There is a lot we still don't know about COVID-19, but by observing how it expresses in the human body, we can understand its basic elemental make-up. By tending to our own biology, we can maintain an internal environment that is inhospitable to these elements.
We know that COVID-19 is:
1. Damp- In most cases, it causes profuse production of phlegm. In Chinese medicine, this is classified as dampness.
2. Stagnant- The phlegm does not move easily- it is thick and sticky. This means more toxicity as the body is increasingly unable to rid itself of the build-up.
3. Cold- This is up for debate. Most cold and flu pathogens elicit both hot and cold symptoms in the body, such as fever and chills. However, it is widely accepted in Chinese medicine that fire/heat is one of the primary tools used by the immune system to fight illness. Thereby, methods that gently support fire functions in the body are considered protective for the immune system.
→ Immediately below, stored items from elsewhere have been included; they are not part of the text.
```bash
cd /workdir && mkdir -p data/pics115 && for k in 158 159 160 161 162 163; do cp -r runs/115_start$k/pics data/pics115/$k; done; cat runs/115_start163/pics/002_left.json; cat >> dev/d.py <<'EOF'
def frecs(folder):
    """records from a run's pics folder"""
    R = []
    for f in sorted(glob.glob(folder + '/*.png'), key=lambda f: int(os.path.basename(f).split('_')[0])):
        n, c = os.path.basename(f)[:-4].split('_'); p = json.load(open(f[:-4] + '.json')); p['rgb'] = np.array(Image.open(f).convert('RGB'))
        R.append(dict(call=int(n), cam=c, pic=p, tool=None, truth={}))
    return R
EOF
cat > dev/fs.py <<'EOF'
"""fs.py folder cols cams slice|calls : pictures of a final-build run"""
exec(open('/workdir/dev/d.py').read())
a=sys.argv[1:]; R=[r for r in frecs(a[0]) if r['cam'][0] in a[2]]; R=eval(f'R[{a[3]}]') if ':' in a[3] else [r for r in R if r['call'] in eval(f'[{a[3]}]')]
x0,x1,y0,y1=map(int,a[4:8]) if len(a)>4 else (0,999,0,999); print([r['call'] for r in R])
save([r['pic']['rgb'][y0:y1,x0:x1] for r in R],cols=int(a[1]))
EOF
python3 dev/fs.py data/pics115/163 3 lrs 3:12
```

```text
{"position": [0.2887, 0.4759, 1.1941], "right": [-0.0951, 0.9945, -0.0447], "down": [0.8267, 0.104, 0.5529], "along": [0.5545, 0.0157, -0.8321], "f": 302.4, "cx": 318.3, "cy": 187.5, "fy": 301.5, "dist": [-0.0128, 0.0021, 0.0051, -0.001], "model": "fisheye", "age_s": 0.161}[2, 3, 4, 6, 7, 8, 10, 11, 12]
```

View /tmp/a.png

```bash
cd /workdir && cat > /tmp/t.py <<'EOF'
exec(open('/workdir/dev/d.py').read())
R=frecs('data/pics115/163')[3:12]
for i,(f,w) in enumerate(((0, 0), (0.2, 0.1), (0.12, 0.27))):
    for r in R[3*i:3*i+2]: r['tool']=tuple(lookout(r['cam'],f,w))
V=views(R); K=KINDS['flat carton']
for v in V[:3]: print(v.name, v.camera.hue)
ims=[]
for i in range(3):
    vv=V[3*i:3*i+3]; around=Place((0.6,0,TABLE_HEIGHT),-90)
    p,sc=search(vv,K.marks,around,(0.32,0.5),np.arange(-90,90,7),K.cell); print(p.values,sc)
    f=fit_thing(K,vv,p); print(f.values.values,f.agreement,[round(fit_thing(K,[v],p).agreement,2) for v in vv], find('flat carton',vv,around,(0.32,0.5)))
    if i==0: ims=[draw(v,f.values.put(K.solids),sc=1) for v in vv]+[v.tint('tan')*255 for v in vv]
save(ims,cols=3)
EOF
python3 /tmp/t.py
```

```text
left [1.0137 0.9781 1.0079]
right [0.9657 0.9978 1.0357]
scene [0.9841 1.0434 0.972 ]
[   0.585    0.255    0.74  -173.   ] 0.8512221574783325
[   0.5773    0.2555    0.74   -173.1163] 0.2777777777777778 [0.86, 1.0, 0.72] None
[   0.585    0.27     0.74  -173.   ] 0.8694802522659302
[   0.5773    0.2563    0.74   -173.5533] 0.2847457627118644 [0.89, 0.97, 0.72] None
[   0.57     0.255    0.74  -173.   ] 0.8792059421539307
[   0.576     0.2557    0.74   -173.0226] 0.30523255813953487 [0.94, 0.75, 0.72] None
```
Also, in our bioregion we are in a cold, damp time of year, so addressing cold and damp in our own bodies is an appropriate action at this time of year.
What does Chinese medicine suggest for preventing damp, stagnant, cold pathogens from causing illness?
- Reduce intake of damp-forming foods
- Dairy, especially pasteurized dairy, is damp. If dairy is a particularly nourishing food for you, goat and sheep dairy are healthier options, or high quality raw milk.
- Sugar is cold and damp. We also know from modern research that it suppresses the immune system.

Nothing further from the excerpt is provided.